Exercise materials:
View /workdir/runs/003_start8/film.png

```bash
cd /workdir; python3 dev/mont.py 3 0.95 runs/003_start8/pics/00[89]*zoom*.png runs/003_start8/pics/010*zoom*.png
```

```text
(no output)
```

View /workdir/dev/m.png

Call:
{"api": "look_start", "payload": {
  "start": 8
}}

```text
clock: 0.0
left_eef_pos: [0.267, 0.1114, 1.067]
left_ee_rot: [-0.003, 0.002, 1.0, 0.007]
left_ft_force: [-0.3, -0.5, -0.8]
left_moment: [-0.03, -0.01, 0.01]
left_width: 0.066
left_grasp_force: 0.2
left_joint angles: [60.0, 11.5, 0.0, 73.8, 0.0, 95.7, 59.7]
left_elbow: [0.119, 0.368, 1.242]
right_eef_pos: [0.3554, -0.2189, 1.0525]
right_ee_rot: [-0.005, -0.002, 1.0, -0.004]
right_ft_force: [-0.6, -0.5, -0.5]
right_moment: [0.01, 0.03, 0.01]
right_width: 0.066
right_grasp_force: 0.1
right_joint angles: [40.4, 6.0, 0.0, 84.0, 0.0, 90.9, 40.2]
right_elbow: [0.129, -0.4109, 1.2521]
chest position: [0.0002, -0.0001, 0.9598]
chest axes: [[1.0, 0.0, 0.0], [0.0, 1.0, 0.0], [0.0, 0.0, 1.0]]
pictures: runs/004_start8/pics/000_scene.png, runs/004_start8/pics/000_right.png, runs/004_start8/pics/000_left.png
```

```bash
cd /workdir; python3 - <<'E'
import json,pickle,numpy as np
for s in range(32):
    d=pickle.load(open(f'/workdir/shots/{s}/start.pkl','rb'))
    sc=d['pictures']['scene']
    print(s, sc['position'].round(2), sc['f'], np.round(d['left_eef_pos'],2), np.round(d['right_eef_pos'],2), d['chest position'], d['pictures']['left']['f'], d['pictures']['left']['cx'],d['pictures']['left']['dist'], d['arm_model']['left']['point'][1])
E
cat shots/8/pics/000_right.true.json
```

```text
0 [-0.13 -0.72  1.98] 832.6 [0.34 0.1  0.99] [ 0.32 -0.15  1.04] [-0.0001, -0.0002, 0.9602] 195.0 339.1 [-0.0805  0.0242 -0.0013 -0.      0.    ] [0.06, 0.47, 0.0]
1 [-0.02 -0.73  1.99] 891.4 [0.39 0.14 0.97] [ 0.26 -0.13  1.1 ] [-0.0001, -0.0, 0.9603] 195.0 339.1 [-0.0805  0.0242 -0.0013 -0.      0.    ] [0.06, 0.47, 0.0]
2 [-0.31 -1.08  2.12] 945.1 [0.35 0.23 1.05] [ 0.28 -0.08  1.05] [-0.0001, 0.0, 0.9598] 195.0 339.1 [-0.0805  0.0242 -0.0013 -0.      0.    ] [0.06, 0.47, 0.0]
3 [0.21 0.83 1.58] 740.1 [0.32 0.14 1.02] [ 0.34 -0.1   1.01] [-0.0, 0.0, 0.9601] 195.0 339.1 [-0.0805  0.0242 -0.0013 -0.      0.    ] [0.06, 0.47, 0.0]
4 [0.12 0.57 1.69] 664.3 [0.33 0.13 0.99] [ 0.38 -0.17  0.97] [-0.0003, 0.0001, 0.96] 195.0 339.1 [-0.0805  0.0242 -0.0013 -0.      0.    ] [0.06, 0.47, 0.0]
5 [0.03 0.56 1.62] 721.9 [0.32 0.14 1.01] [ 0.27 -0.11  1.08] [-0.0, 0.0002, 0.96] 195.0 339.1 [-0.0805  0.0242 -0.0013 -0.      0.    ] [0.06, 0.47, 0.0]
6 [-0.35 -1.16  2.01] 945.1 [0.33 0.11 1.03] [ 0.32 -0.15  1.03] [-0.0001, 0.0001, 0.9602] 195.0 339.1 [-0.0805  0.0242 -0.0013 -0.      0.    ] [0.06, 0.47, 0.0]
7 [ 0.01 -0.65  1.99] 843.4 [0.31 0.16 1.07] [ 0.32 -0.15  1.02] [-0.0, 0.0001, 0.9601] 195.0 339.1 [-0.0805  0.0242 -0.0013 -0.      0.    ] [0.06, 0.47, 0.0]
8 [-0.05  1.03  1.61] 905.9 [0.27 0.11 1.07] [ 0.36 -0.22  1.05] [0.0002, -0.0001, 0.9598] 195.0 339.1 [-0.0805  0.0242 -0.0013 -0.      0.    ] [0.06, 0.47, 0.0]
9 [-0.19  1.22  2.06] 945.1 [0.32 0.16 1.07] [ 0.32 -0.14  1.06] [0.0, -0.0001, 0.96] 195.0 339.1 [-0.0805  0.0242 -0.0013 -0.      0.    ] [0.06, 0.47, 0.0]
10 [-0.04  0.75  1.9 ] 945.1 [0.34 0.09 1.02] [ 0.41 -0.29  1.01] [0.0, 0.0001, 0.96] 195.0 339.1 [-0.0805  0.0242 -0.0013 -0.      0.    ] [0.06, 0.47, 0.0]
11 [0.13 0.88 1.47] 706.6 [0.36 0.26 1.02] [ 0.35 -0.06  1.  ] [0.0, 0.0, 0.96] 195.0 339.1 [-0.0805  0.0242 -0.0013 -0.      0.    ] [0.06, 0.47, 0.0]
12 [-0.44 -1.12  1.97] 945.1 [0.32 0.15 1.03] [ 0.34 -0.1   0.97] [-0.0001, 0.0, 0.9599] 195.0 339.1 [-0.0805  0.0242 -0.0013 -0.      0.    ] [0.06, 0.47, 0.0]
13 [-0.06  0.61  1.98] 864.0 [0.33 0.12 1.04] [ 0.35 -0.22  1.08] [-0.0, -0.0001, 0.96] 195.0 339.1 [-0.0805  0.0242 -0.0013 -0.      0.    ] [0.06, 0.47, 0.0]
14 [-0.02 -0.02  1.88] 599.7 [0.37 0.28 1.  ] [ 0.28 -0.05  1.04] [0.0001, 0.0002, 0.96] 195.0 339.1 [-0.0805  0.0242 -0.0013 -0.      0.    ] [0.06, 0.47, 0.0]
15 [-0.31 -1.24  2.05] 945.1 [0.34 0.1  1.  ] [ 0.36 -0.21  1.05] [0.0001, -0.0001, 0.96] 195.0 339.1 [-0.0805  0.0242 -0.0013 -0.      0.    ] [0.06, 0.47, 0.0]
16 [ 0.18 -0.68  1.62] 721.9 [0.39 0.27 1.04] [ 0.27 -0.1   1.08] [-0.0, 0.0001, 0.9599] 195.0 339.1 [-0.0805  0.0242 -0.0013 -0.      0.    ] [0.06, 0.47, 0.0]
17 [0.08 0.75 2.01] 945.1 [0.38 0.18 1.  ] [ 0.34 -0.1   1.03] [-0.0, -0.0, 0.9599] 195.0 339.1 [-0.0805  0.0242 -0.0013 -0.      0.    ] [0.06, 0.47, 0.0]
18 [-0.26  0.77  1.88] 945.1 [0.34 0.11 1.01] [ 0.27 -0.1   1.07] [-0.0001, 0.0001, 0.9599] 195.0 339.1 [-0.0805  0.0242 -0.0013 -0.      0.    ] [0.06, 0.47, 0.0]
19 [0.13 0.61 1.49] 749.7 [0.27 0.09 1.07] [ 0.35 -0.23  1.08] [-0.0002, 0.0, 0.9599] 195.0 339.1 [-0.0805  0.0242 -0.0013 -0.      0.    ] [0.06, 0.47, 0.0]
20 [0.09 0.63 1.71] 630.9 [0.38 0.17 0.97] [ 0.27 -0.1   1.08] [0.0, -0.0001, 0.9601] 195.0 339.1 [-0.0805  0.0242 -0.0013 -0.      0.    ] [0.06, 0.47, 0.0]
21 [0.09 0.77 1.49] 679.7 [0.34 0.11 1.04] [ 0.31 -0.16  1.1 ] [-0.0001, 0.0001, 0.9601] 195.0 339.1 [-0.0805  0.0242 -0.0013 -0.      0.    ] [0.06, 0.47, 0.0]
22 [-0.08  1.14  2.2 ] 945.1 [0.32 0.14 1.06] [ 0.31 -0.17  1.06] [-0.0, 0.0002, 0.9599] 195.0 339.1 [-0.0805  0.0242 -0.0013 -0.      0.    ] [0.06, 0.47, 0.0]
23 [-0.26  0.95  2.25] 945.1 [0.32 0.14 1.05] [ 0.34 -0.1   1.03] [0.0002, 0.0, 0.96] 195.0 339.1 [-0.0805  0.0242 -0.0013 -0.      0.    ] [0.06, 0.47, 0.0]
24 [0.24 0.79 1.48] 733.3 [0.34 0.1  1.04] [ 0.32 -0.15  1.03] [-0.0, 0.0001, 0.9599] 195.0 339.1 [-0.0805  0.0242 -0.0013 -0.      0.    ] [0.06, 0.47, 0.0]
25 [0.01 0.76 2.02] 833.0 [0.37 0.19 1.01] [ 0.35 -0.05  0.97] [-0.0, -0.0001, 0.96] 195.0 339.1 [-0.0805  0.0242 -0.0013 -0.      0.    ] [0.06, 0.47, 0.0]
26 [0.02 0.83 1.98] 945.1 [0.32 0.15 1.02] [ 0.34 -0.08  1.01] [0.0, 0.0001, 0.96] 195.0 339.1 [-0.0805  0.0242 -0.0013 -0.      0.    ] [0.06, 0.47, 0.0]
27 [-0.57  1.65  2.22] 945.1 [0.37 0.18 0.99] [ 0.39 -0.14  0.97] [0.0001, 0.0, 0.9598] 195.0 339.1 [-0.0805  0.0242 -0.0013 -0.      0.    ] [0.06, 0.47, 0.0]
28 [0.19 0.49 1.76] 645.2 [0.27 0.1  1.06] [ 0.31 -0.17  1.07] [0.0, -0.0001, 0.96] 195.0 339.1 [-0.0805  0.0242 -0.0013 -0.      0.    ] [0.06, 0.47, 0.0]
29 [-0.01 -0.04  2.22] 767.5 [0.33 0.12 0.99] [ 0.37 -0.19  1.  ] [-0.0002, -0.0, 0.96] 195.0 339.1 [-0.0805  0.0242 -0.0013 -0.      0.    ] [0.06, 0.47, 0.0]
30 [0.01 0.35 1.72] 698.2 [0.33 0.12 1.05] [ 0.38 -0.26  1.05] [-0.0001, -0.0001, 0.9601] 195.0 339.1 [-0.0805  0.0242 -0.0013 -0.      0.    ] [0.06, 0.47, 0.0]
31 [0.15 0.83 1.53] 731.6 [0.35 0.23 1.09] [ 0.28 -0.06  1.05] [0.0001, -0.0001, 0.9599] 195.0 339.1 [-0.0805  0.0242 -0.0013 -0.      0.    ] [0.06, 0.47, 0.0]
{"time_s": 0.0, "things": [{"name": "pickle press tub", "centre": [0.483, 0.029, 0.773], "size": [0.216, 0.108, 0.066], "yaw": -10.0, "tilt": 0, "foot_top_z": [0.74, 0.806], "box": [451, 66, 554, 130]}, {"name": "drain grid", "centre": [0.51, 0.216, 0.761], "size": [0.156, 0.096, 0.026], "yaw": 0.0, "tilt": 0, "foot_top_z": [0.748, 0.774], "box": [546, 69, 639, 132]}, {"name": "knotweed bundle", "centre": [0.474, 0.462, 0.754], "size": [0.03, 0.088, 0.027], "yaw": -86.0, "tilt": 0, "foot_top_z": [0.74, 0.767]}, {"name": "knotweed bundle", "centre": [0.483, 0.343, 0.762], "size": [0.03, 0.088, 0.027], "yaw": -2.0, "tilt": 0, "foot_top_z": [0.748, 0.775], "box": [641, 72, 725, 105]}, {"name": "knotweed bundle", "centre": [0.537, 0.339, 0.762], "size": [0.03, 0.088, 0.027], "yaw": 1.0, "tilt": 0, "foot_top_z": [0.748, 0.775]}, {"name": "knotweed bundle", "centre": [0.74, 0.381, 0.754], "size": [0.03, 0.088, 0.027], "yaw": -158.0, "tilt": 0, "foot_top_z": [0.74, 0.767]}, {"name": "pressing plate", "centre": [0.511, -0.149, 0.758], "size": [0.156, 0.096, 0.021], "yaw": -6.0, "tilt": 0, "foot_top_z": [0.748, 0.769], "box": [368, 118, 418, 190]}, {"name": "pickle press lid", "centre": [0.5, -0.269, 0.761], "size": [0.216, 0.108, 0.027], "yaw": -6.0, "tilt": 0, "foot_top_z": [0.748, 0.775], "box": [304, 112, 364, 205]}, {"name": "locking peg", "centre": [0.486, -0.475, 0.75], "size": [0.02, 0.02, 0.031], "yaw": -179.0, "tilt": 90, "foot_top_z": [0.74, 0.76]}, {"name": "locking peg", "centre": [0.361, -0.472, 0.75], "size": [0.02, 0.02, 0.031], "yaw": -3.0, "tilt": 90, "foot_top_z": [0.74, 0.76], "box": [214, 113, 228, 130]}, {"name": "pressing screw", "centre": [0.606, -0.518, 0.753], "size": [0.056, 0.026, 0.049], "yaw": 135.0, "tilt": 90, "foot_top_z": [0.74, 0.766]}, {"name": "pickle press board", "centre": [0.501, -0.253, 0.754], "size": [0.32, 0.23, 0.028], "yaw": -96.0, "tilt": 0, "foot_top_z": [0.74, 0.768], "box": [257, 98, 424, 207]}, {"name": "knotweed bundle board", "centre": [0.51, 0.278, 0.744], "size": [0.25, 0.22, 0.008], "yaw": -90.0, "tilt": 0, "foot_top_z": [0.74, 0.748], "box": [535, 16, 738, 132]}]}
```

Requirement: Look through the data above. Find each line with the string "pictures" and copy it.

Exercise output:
pictures: runs/004_start8/pics/000_scene.png, runs/004_start8/pics/000_right.png, runs/004_start8/pics/000_left.png
    sc=d['pictures']['scene']
    print(s, sc['position'].round(2), sc['f'], np.round(d['left_eef_pos'],2), np.round(d['right_eef_pos'],2), d['chest position'], d['pictures']['left']['f'], d['pictures']['left']['cx'],d['pictures']['left']['dist'], d['arm_model']['left']['point'][1])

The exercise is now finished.